В четырнадцать лет я поступил в Болонский университет — сначала на факультет свободных искусств, потом перешел на медицинский. К тому времени, когда я усердно штудировал естественные науки, отец связался со мной и поведал правду о моем рождении. Он предупредил также, что возвращаться мне опасно — старый король прочно сидел на троне. Так что годы учения для меня растянулись надолго. Я не стал получать диплома, ибо не собирался практиковать — во всяком случае, практиковать в том смысле, в каком это обычно понимают. Отучившись в Болонье и Салерно, я отправился за новыми знаниями, благо средств, выделяемых отцом, хватало на путешествия. Я обучался в Испании, Англии, Польше… в университетах, но не только в них. Пожалуй, частные уроки дали мне больше, чем университетское образование. Я никогда не склонен был идеализировать студенческую жизнь. Мой кузен — да, ею восхищался. Но он воспитывался как принц, и в университете являлся вольнослушателем, а значит, не хлебал тех прелестей, которую выдают на долю тех, кто учится на общих основаниях. Жизнь студента не только жестока («прописка», которую устраивают новичкам, превосходит то, что измысливают в тюремных камерах и солдатских казармах), она груба и грязна. Церемония посвящения в студенты — а она включает публичное оплевывание, в прямом смысле слова — в Саламанке завершается словами: «А теперь корми вшей и подыхай от голода и чесотки — как мы!» И для большинства студентов это было правдой. Однако моего кузена не коснулось.
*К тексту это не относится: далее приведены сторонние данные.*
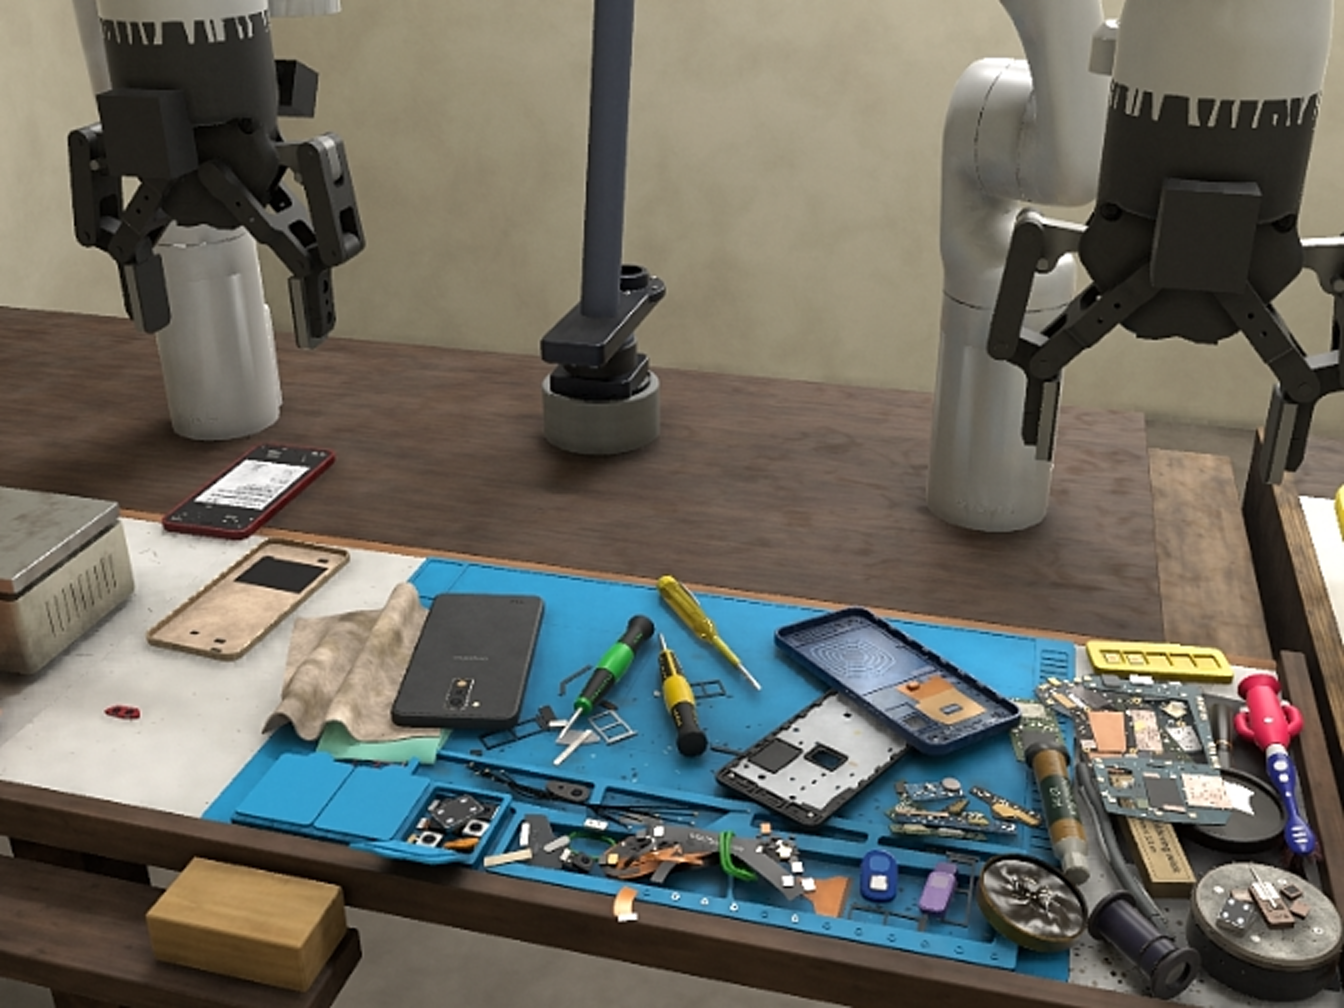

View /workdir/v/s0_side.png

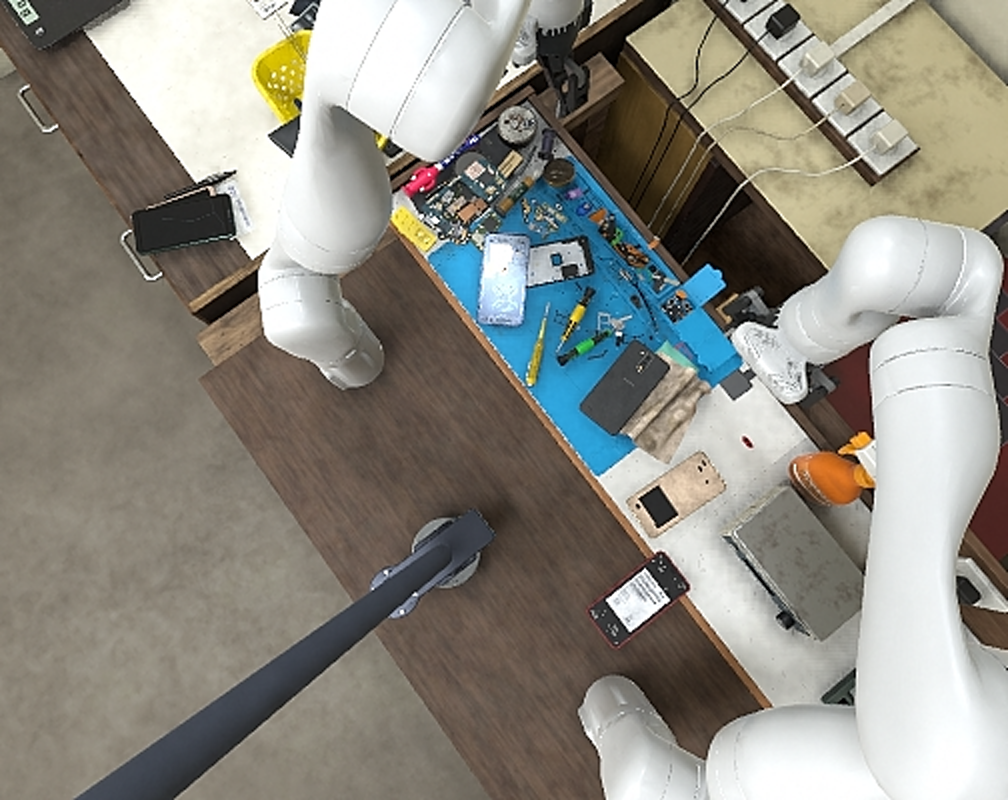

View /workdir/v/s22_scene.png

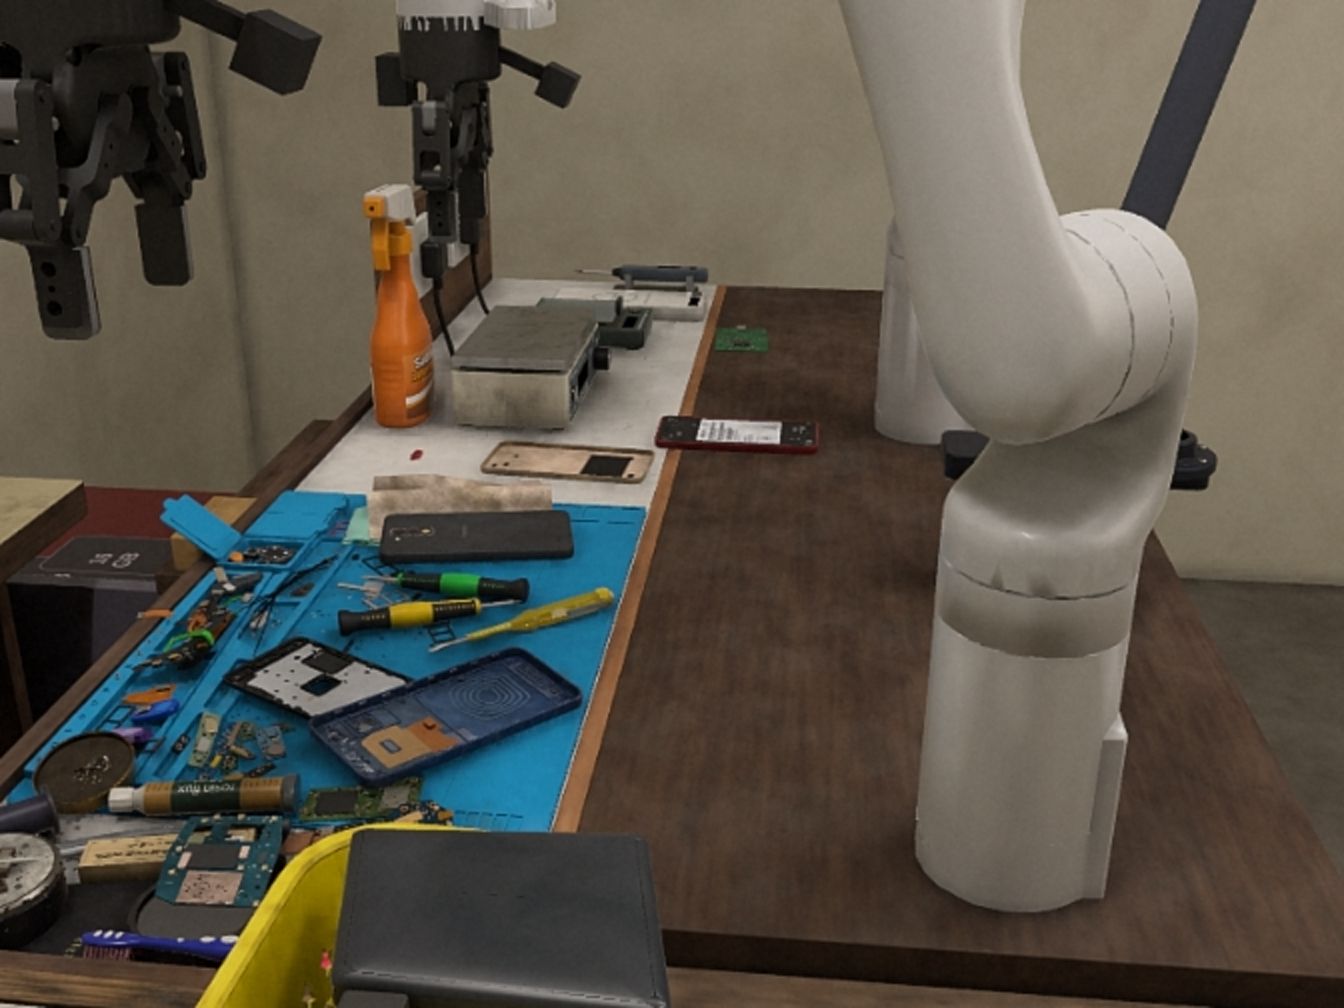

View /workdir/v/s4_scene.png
Он по-прежнему торчал в Виттенберге, под попечением Горация, не предпринимая попыток вернуться на родину. Возможно, эта жизнь пришлась ему по вкусу, потому что иной он не знал. Это можно понять. А вот почему старый король не возвращал его ко двору, я понять не мог. Все еще боялся? Но прошло столько лет, и ничто во взрослом мужчине не напоминало исчезнувшего мальчика. Или кузен все же вляпался в ересь, которую открыто исповедовал Гораций, и не одобряемую королем? Не знаю. Но я решил на него посмотреть.
Нет, я не стал втираться к нему в доверие, и вообще сводить с ним близкое знакомство. В Кракове я обзавелся рекомендательным письмом от моего тамошнего учителя, доктора Иоганна Сабелликуса, открывшим мне доступ в Виттенберг. И там я мог без помех наблюдать за кузеном. Он мне не понравился. В то время я еще не видел старого короля, но теперь могу сказать, что Хильдассон был вылитый родитель. Точно так же он преждевременно растолстел, точно так же страдал одышкой и повышенной потливостью. У меня это вызывало брезгливость. Может быть, потому что сам я всегда был легок на ногу и сухощав. И точно так же он был подвержен вспышкам дикой ярости, чего не могли убить годы корпения за книгами. Пока что выход этой ярости он давал в поединках, благо бои на шлегерах, тамошней разновидности рапир, у немецких буршей в чести. Каждое землячество будет опозорено, если в течение семестра его члены не проведут ни одного поединка. Однажды мне даже пришлось быть у кузена секудантом, и мы отметили его победу в ближайшей пивной. Однако вскоре пиво, протестантские богословы и драки буршей мне до смерти надоели, и я уехал.
Письмо отца застало меня в Париже. Там я уже не учился. Там я пробовал применить полученные знания на практике — и не без успеха. Но отец писал, что нам пора наконец свидеться. И я подчинился.